Asa Kumpha, Thai Khadi Research Institute, Thammasat University, attempted to give an analytical study on the relationship between the network monarchy and the Thai elite network. His study found the formation and dynamics of the network monarchy that correlates to the royal hegemony of King Bhumibol Adulyadej in each period. Asa noted that the consensus among the Thai elite is essential for the network.

==Background==
Since the 1991 coup and the Black May crisis in 1992, Prem Tinsulanonda, President of the Privy Council of Thailand, acted on behalf of the monarch to restore political equilibrium. However, following the landslide election victories of popular prime minister Thaksin Shinawatra in 2001 and 2005, Thaksin sought to displace network monarchy with new networks of his own formulation.

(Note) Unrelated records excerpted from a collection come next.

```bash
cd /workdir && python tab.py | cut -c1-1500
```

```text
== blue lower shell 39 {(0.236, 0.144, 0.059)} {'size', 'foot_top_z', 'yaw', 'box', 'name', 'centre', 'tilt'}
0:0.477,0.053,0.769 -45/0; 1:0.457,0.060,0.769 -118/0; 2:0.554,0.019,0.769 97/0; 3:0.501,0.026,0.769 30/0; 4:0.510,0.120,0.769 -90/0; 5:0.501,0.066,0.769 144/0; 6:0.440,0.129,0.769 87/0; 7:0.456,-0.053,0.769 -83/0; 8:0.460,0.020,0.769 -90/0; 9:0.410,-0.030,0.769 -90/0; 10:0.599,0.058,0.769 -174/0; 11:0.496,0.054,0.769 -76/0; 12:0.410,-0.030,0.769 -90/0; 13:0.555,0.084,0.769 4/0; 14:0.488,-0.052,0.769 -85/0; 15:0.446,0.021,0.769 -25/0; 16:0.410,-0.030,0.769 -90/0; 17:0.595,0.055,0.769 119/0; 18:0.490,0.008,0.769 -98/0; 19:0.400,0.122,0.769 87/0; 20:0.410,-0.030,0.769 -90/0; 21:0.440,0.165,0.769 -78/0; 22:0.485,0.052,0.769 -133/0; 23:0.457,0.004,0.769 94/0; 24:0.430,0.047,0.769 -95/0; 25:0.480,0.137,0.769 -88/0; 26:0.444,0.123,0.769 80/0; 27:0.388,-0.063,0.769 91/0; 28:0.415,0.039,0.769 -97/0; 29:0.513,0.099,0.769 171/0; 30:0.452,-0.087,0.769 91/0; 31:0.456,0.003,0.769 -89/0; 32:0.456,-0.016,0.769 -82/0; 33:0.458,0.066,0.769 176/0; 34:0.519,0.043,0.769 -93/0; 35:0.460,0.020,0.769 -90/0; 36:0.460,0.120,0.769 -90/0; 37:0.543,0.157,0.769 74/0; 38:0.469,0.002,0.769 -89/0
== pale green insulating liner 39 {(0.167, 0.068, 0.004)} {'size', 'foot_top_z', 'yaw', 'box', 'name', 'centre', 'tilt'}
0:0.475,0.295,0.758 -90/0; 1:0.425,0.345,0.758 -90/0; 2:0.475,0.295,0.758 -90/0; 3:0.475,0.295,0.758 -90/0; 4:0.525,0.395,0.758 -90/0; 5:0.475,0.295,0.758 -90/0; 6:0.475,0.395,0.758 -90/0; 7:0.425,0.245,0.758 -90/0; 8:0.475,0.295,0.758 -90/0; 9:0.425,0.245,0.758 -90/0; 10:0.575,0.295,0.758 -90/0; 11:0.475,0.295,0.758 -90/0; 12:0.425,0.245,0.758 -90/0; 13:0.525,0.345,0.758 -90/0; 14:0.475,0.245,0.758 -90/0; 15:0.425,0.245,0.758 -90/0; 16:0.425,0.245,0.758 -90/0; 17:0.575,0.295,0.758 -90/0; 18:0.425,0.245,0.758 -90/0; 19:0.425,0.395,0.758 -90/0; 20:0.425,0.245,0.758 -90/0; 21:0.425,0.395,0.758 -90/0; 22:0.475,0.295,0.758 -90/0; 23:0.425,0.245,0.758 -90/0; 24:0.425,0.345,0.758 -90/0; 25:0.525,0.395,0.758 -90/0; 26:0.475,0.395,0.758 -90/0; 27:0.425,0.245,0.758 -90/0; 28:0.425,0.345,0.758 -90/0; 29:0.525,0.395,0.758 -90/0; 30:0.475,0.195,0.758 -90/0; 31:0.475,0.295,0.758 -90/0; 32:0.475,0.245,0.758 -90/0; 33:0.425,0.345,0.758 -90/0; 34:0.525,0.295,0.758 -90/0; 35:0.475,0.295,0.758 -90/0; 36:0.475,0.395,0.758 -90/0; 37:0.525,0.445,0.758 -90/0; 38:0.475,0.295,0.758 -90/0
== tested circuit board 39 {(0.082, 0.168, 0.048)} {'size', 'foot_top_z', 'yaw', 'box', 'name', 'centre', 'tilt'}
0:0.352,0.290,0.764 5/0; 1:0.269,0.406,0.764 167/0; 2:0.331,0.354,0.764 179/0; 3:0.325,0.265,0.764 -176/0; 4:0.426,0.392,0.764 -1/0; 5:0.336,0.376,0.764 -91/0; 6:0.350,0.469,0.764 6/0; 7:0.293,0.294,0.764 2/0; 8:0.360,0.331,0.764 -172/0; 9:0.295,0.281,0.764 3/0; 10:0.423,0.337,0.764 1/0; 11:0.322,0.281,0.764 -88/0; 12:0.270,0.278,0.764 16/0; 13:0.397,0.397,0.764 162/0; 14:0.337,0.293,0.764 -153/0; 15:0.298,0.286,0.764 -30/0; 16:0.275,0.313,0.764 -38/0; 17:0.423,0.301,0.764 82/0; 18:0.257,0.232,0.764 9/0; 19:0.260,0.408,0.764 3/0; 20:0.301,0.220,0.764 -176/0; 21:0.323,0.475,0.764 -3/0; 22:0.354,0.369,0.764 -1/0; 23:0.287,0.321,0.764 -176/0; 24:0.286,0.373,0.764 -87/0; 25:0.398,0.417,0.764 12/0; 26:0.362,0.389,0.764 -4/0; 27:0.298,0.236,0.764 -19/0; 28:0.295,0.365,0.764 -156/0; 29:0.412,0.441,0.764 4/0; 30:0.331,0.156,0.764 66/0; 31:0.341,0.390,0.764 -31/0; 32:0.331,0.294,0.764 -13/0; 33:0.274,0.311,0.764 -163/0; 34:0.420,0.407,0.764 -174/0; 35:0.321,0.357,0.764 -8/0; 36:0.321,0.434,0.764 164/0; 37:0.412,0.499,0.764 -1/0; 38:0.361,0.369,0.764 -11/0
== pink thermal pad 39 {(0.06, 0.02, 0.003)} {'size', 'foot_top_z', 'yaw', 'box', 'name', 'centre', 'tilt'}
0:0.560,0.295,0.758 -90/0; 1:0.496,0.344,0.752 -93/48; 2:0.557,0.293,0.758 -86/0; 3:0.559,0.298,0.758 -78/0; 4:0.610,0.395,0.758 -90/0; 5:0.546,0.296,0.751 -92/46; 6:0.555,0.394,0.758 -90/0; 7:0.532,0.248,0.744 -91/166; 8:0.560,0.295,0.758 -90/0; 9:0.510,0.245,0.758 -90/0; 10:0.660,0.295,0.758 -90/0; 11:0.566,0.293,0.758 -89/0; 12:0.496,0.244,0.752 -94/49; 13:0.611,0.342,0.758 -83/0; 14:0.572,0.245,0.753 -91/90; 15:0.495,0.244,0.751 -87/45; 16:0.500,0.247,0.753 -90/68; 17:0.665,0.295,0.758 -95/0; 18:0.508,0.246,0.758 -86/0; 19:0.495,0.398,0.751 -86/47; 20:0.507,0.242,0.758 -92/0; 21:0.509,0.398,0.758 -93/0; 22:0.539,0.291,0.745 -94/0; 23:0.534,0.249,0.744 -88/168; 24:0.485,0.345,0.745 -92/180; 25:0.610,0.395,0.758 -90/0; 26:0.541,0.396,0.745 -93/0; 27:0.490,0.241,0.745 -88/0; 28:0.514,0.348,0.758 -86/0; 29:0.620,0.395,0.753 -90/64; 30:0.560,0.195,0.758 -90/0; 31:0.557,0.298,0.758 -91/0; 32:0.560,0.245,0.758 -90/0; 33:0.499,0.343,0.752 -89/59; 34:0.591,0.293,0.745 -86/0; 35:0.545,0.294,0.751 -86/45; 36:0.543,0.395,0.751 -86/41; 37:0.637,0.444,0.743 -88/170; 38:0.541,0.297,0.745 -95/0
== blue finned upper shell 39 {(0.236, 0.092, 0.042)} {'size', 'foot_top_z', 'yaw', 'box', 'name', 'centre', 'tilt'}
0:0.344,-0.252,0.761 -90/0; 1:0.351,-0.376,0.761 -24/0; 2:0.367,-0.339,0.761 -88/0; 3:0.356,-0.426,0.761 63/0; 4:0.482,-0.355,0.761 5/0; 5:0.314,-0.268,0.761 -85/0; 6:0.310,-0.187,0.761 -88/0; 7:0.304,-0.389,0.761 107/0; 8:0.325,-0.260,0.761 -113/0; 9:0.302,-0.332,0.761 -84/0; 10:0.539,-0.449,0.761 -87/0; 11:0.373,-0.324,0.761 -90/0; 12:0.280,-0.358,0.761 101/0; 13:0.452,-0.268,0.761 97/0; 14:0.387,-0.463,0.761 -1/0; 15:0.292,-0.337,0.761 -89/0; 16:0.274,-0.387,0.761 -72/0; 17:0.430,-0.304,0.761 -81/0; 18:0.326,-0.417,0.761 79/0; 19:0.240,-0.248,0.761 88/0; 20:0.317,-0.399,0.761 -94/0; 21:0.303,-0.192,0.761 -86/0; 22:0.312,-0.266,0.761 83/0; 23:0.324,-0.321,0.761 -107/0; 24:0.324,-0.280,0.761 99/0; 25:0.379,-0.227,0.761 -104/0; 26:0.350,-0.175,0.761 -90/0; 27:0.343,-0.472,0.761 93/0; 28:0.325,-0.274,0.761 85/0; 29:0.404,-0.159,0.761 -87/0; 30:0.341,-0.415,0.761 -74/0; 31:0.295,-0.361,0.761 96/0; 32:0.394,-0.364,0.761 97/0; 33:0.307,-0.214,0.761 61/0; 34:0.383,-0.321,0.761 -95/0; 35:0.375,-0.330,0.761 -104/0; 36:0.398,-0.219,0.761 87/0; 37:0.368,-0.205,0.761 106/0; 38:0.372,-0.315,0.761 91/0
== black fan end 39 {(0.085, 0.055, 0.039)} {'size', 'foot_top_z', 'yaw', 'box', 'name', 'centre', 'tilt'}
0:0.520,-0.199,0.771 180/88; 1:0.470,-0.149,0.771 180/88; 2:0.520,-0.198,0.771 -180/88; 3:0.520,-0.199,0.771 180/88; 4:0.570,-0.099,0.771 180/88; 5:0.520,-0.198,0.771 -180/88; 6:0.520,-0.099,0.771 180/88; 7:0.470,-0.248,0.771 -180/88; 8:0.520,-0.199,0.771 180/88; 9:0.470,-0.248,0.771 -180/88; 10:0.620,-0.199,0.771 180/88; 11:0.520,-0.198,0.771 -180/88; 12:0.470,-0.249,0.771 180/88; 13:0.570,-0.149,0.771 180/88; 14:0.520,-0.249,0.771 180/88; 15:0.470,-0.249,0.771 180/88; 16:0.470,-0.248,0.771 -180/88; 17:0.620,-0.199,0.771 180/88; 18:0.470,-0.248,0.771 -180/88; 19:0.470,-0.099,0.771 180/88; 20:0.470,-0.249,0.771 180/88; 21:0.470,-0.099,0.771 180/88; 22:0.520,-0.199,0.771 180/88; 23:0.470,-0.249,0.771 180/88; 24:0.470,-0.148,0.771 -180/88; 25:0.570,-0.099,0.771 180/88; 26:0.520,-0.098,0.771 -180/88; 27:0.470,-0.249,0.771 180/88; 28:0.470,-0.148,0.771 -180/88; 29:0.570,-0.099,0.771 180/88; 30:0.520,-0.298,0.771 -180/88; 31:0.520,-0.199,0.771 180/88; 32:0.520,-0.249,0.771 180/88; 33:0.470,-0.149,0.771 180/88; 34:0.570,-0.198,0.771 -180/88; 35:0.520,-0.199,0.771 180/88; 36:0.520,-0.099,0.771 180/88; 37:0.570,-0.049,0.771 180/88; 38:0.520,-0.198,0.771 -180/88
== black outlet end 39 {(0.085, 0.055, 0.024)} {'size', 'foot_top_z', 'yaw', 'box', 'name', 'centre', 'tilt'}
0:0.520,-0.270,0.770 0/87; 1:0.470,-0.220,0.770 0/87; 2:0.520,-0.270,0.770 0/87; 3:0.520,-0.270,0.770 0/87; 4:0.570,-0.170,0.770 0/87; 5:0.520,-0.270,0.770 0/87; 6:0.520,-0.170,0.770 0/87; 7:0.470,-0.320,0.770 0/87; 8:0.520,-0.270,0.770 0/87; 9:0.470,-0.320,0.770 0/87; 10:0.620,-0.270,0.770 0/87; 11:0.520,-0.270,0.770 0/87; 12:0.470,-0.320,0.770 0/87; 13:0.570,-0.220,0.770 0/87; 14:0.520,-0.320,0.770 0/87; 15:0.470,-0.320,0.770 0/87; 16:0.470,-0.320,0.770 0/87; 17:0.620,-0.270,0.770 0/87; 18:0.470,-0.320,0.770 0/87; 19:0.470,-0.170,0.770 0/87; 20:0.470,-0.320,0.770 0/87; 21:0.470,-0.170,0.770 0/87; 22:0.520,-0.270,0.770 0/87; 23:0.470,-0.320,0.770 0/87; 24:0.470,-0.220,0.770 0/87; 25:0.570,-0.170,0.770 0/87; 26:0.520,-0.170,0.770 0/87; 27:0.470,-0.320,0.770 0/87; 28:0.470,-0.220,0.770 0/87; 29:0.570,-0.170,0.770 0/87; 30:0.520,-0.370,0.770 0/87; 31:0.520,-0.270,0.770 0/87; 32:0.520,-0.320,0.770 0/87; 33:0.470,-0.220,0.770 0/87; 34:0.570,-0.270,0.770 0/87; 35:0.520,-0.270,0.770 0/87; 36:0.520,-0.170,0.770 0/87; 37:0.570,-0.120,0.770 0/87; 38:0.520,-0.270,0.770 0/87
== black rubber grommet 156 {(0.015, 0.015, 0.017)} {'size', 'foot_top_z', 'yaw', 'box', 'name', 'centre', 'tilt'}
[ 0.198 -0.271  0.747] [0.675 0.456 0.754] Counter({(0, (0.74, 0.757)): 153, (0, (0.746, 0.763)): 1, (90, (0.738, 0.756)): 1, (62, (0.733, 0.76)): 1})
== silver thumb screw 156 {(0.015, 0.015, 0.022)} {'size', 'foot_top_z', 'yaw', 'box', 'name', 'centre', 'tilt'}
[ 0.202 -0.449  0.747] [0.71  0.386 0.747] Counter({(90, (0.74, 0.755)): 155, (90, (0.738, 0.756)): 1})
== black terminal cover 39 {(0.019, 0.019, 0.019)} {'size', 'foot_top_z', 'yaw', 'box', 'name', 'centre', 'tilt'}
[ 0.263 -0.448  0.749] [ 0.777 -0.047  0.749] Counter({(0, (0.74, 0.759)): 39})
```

The network's ability to exercise power is based partly on Bhumibol's popularity and strict control of Bhumibol's popular image. According to Jost Pachaly of the Heinrich Böll Foundation, Bhumibol "plays an important role behind the scenes. But the role is difficult to assess because nothing is reported about it and no one really knows anything specific", due to lèse-majesté laws forbidding discussion about Bhumibol's political activities. Bhumibol's popularity was demonstrated following the 2003 Phnom Penh riots in Cambodia, when hundreds of Thai protesters, enraged by rumors that Cambodian rioters had stomped on photographs of Bhumibol, gathered outside the Cambodian embassy in Bangkok. Photographs of the stomping were not published in Thailand, but were available on the internet. The situation was resolved peacefully only when Police General Sant Sarutanonda told the crowd that he had received a call from royal secretary Arsa Sarasin conveying Bhumibol's request for calm. The crowd dispersed.

==Bhumibol reign==
Nishizaki commented that the prime minister Banharn Silpa-archa used the network monarchy to gain his popularity and political opportunities. Banharn donated a large amount of money to the Village Scouts, a right-wing, ultranationalist social movement supported by the network monarchy, which played important role in 6 October 1976 massacre. This built a relationship between him and the network. Banharn also donated money to build hospitals, roads, and schools in Suphanburi and a royal family member usually presided at the opening ceremonies. Local people supported him and perceived him as a billionaire who was loyal to the monarchy.

==Vajiralongkorn reign==
In 2020, Supalak Ganjanakhundee of the ISEAS–Yusof Ishak Institute, observed that a "new network monarchy" was developing out of King Vajiralongkorn's personal army, the Red Rim Soldiers, with special characteristics, exempting them from the laws governing state regulations and making them no longer part of the government. The administration of the king's agencies is to be "at the royal pleasure".

==Further studies==
In 2017, Thongchai Winichakul, renowned historian, stated that the network monarchy relies on a charismatic monarch, which leads to unstable institutions that rely on individuals. He questioned whether Thai political system may be working as an absolute monarchy in disguise.

In 2020, Nishizaki commented that the vast personal network credited to Bhumibol was not his creation alone but rather an expansion of royal family ties forged decades earlier. Rather than inventing the network monarchy, Nishizaki argues that Bhumibol simply expanded the political resources he inherited for his own purposes.